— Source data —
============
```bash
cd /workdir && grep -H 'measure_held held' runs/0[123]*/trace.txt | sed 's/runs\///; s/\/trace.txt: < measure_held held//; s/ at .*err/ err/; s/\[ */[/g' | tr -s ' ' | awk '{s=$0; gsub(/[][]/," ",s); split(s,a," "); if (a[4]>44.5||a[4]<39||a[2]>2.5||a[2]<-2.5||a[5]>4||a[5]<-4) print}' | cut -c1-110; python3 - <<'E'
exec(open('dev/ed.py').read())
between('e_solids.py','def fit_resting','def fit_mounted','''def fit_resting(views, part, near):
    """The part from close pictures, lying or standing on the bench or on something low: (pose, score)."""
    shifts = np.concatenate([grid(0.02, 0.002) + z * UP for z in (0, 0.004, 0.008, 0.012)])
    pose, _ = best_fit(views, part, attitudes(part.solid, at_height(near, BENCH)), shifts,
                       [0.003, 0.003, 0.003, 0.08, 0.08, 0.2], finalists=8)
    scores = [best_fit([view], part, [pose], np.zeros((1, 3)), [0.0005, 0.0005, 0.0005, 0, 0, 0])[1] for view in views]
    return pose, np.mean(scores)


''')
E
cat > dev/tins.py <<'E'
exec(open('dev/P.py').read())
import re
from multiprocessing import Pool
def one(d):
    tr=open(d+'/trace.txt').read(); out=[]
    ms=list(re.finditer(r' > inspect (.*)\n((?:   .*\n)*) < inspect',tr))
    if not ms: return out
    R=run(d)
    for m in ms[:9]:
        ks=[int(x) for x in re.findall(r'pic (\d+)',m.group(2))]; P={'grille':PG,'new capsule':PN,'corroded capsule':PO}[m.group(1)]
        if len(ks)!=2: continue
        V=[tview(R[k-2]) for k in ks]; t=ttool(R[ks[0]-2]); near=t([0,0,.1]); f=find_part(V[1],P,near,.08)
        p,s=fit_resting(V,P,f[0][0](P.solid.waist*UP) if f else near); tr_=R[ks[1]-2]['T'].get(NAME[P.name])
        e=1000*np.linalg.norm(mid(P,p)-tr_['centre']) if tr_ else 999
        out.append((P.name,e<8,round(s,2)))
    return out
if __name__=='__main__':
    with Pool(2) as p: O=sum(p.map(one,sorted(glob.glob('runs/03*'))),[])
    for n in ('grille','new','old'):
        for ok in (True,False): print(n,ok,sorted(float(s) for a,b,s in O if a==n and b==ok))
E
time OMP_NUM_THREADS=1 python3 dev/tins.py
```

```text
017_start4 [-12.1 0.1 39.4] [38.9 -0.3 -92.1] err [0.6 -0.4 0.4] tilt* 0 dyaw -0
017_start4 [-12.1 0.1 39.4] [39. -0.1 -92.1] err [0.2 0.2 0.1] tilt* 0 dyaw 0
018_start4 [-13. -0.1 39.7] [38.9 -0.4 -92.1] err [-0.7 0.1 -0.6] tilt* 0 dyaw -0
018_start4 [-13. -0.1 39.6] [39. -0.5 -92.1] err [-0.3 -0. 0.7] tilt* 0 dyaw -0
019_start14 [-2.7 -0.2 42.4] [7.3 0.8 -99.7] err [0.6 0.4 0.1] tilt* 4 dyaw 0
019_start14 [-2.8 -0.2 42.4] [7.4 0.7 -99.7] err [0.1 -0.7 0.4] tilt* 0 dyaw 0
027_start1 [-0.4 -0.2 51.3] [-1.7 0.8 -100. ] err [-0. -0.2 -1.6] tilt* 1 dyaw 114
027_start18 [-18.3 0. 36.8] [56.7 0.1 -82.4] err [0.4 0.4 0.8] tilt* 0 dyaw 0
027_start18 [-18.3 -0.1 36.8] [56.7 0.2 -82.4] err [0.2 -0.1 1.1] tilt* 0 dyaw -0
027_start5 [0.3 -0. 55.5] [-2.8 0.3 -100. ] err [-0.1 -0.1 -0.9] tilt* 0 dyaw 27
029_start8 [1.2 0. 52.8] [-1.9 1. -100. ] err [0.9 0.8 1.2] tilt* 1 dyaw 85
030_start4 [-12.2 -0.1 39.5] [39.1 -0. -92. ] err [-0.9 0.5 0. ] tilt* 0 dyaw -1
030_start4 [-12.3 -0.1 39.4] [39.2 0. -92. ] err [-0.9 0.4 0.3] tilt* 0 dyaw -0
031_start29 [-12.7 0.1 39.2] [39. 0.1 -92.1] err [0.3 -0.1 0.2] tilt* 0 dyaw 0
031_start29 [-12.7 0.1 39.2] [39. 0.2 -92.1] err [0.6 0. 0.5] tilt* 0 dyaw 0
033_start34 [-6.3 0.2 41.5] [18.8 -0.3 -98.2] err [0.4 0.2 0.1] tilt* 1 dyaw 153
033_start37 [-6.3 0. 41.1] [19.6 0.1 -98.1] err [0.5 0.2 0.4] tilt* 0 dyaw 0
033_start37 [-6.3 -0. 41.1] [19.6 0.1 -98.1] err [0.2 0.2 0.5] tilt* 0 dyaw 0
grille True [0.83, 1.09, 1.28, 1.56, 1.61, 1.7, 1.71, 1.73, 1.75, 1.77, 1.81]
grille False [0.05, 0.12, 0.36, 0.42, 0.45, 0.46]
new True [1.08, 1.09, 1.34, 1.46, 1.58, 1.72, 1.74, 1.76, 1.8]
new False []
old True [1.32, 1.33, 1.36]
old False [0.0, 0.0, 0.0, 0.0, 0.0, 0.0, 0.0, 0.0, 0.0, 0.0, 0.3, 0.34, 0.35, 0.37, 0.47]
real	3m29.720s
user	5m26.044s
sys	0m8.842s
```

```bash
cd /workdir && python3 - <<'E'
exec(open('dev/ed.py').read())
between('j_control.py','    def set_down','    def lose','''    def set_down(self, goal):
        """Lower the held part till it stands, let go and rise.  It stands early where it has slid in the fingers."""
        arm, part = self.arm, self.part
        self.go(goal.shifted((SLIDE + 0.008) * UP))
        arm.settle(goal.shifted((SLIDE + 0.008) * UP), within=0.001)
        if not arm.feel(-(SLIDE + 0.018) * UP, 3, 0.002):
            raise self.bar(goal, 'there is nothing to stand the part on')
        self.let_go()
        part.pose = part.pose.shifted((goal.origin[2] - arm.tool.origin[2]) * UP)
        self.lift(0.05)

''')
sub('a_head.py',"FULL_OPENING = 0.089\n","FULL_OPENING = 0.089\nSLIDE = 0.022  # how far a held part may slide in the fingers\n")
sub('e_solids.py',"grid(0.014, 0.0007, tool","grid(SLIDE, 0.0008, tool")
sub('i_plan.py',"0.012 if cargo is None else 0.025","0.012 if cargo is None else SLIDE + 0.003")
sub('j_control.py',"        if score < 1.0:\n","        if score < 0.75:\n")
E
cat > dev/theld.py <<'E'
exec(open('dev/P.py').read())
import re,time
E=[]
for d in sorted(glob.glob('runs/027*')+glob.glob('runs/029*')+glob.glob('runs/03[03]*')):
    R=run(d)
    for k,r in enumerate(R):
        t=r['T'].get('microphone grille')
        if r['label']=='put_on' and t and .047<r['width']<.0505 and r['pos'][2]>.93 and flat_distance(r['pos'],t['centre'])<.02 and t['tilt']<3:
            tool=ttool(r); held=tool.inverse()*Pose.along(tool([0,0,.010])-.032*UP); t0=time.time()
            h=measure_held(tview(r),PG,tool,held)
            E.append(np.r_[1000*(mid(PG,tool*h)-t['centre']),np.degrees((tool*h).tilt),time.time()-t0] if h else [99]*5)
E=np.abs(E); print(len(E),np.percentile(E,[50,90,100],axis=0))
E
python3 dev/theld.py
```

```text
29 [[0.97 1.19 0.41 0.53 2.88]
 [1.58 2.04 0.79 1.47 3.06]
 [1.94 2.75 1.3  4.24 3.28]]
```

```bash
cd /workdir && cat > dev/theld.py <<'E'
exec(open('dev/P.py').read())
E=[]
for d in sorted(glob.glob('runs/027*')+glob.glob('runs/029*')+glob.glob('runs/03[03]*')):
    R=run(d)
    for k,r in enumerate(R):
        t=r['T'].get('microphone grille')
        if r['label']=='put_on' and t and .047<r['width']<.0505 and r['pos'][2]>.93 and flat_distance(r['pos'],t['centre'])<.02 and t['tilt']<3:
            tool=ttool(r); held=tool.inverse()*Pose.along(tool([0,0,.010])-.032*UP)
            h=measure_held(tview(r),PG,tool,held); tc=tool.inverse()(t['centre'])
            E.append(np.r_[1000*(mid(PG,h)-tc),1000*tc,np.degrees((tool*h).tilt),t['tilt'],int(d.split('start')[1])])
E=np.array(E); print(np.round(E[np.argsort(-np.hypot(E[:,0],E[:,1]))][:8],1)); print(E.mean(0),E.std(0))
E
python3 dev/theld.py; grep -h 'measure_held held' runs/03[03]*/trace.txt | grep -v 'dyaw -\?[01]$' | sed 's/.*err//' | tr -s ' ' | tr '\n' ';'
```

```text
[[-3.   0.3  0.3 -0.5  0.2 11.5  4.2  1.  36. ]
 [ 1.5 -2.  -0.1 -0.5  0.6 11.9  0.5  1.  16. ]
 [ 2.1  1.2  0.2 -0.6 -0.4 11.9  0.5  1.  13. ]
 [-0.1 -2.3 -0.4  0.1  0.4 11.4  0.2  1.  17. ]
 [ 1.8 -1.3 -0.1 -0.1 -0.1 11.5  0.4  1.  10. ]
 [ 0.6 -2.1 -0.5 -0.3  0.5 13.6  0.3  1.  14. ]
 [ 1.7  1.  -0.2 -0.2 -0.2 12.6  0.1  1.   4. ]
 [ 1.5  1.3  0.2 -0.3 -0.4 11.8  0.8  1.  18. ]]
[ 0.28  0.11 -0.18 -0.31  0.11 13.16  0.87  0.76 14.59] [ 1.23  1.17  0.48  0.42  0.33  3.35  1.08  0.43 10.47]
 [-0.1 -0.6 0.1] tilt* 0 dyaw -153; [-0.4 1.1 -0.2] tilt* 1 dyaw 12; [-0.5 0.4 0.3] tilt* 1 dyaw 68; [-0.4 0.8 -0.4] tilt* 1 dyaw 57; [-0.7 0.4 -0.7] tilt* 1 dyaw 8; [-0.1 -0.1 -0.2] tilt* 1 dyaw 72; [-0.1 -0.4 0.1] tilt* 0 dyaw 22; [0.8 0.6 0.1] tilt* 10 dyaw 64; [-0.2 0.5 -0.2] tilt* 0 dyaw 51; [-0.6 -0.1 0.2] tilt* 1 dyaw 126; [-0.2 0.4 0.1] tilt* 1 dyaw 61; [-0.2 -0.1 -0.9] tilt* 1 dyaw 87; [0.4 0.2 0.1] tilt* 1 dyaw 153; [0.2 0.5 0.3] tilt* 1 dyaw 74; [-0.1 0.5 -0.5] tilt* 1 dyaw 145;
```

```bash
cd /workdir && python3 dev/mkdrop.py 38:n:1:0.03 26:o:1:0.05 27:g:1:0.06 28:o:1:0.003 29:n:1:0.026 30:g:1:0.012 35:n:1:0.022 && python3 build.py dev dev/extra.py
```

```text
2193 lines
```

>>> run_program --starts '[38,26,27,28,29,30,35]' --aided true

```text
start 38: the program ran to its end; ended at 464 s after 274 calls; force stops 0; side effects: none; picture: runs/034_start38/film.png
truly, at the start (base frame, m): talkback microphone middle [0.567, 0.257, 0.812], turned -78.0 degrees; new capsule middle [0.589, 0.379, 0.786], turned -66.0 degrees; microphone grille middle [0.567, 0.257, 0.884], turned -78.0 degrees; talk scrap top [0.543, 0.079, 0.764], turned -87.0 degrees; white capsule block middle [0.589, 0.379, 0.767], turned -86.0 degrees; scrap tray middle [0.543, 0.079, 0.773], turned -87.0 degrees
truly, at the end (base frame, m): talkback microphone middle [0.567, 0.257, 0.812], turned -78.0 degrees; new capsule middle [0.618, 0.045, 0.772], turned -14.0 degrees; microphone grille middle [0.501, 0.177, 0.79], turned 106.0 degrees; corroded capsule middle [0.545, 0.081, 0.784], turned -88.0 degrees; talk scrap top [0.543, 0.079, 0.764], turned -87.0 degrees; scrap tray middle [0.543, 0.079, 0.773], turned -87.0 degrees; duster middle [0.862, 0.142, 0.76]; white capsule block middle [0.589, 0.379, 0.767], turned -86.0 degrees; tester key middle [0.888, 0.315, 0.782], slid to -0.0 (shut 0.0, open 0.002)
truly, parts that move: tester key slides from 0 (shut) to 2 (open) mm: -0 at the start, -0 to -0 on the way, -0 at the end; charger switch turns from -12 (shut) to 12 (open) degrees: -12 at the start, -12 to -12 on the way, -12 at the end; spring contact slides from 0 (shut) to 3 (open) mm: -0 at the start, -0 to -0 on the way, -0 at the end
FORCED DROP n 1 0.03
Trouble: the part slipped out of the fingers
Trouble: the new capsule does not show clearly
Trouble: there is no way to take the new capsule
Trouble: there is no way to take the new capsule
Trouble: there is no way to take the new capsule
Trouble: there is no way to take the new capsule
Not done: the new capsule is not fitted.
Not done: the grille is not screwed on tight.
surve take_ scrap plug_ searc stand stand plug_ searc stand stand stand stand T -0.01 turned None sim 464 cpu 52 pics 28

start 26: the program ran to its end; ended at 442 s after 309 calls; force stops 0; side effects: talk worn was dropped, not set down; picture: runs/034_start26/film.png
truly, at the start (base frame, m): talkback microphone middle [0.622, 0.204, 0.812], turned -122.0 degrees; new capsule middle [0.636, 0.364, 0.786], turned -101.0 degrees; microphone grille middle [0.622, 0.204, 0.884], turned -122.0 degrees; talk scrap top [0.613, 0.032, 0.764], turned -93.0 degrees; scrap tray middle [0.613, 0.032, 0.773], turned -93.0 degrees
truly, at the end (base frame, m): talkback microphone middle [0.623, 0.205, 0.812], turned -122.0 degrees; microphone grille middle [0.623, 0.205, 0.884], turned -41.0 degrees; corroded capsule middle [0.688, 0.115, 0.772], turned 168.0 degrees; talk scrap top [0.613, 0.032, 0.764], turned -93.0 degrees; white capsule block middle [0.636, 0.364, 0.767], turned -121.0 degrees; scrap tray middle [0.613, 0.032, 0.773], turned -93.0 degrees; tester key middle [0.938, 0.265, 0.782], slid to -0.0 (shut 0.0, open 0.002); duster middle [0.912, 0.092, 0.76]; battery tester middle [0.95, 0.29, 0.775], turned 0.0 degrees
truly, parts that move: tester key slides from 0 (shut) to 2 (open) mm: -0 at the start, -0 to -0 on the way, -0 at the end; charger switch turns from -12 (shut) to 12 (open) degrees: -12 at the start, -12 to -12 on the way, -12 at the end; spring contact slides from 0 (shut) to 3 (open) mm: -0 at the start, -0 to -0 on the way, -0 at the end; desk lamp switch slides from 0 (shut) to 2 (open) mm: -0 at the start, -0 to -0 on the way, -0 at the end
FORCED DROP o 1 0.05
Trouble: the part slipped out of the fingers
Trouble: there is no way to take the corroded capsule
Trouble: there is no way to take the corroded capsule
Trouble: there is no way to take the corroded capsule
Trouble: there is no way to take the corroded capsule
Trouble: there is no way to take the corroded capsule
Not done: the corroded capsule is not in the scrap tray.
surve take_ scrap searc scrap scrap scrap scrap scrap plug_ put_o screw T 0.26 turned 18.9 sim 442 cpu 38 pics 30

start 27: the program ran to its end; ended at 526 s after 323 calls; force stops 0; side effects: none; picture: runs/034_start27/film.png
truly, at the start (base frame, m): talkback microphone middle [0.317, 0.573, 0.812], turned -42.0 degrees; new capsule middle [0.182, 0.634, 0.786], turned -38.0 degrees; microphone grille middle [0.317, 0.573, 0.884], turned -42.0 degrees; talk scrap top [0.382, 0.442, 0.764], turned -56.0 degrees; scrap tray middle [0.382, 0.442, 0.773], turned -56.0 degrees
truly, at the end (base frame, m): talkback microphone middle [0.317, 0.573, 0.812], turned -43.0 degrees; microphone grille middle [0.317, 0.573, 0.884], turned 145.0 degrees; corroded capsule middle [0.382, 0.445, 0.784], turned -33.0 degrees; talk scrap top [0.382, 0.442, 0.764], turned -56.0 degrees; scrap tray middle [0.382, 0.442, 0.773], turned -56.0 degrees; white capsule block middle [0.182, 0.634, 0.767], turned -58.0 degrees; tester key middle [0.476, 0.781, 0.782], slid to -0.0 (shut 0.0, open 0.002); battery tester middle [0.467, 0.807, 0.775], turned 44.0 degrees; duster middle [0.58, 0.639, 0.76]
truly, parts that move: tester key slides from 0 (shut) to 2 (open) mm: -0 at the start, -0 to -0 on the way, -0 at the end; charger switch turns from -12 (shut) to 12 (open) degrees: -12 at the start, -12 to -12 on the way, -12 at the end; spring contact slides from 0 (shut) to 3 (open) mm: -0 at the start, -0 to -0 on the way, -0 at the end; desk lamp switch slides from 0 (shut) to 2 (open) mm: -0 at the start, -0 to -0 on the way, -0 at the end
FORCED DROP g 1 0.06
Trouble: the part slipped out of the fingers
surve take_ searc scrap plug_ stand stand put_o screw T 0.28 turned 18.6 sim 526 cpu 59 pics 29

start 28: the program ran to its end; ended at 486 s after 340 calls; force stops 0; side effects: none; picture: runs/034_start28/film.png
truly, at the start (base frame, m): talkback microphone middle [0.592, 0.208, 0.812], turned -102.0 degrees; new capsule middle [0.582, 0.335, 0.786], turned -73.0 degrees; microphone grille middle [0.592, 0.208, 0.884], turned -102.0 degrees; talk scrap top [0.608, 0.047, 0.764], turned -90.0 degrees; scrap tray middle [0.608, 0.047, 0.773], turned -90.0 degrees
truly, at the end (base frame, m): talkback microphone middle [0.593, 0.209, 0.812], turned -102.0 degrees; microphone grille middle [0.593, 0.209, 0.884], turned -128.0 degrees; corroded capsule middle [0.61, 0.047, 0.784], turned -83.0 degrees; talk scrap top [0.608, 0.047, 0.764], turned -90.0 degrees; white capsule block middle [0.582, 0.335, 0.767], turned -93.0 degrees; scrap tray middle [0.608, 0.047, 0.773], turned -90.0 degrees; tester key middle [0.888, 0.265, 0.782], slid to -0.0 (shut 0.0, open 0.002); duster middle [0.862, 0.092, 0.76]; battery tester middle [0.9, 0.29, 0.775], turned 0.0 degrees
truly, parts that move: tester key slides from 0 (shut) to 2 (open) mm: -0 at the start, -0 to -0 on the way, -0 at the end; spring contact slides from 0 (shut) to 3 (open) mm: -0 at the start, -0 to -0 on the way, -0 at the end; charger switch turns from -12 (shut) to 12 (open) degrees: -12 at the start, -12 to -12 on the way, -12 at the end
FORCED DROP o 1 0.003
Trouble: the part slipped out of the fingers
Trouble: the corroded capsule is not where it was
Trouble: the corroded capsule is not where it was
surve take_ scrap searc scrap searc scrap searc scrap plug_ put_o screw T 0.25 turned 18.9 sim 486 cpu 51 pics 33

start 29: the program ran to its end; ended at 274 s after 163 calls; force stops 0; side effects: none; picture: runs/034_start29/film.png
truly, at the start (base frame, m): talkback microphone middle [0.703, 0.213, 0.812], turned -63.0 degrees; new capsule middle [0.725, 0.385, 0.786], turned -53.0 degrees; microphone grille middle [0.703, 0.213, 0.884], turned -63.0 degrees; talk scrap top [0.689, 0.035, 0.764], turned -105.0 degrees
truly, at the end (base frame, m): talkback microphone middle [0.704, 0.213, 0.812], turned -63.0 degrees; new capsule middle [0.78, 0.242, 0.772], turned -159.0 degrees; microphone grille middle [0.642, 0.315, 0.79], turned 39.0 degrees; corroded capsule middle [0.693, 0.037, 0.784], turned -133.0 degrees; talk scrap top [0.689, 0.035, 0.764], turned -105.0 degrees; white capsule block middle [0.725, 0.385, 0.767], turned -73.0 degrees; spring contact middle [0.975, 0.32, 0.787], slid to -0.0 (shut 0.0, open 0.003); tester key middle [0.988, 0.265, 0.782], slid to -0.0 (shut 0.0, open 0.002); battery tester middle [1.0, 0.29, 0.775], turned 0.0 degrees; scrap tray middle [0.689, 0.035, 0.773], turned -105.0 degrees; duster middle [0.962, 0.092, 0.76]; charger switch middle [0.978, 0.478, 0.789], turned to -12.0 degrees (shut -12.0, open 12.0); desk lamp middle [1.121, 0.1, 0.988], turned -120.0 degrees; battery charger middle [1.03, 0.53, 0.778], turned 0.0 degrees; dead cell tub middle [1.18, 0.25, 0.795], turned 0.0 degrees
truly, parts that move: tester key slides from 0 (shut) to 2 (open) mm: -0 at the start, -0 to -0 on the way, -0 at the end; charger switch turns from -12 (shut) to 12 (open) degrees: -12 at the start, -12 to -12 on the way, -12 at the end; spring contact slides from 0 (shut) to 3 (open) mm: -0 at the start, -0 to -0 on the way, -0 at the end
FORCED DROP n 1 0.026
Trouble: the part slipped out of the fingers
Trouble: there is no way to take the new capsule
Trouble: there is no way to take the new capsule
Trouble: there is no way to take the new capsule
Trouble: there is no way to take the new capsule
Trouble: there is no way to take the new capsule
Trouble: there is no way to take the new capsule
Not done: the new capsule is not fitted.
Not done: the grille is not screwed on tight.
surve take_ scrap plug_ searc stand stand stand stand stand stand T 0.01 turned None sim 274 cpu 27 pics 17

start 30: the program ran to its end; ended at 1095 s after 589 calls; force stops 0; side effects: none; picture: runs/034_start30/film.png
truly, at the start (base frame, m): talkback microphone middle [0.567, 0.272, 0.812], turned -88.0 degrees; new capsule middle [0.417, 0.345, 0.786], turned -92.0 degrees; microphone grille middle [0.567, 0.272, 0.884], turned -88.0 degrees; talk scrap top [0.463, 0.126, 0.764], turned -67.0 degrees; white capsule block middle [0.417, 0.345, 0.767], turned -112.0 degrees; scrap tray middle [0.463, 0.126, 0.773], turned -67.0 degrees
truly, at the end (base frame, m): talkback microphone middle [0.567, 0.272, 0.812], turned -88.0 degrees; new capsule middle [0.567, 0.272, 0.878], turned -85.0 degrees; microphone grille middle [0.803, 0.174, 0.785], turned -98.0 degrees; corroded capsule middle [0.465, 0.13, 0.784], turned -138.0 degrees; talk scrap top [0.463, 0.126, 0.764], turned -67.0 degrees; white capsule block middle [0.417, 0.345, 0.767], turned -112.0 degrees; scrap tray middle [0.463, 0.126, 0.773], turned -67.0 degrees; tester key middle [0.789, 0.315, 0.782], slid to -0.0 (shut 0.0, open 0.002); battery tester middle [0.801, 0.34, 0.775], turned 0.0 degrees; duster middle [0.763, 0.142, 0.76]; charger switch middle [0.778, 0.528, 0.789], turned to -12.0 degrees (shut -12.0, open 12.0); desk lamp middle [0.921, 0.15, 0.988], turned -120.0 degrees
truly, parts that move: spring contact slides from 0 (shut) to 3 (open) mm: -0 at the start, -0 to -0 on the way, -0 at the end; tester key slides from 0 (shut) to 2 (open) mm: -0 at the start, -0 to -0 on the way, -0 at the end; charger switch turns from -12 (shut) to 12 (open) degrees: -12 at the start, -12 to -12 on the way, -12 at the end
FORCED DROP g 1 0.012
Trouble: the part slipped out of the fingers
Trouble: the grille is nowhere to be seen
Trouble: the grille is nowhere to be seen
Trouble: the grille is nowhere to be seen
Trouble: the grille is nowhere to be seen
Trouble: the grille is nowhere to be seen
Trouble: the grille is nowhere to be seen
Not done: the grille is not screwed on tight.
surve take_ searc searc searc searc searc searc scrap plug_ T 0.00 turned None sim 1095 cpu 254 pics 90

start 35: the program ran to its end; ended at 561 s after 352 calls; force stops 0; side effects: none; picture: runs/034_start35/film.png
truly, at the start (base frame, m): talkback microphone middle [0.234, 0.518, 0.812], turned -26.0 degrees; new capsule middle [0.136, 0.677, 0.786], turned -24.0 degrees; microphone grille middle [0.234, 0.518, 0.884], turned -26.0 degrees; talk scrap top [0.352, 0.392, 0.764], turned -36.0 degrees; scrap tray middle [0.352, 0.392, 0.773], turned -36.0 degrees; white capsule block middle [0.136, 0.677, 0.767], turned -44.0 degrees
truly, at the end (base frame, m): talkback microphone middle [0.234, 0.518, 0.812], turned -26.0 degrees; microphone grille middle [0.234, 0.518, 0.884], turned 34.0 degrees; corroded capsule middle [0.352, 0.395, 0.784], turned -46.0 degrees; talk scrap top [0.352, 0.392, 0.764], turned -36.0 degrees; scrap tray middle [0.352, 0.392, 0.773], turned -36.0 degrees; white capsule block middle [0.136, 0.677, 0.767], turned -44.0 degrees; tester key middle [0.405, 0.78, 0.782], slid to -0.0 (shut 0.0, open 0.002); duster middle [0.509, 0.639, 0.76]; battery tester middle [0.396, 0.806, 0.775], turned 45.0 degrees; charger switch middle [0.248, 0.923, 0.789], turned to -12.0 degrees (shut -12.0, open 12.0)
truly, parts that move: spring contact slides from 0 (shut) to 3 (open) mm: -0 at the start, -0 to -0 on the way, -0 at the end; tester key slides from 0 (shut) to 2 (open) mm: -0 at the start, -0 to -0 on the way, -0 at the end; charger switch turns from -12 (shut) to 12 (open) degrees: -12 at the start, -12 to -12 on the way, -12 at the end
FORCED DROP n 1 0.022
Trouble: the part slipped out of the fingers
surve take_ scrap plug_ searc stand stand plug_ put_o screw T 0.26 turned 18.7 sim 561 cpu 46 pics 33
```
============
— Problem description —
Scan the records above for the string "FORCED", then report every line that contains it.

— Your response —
FORCED DROP n 1 0.03
FORCED DROP o 1 0.05
FORCED DROP g 1 0.06
FORCED DROP o 1 0.003
FORCED DROP n 1 0.026
FORCED DROP g 1 0.012
FORCED DROP n 1 0.022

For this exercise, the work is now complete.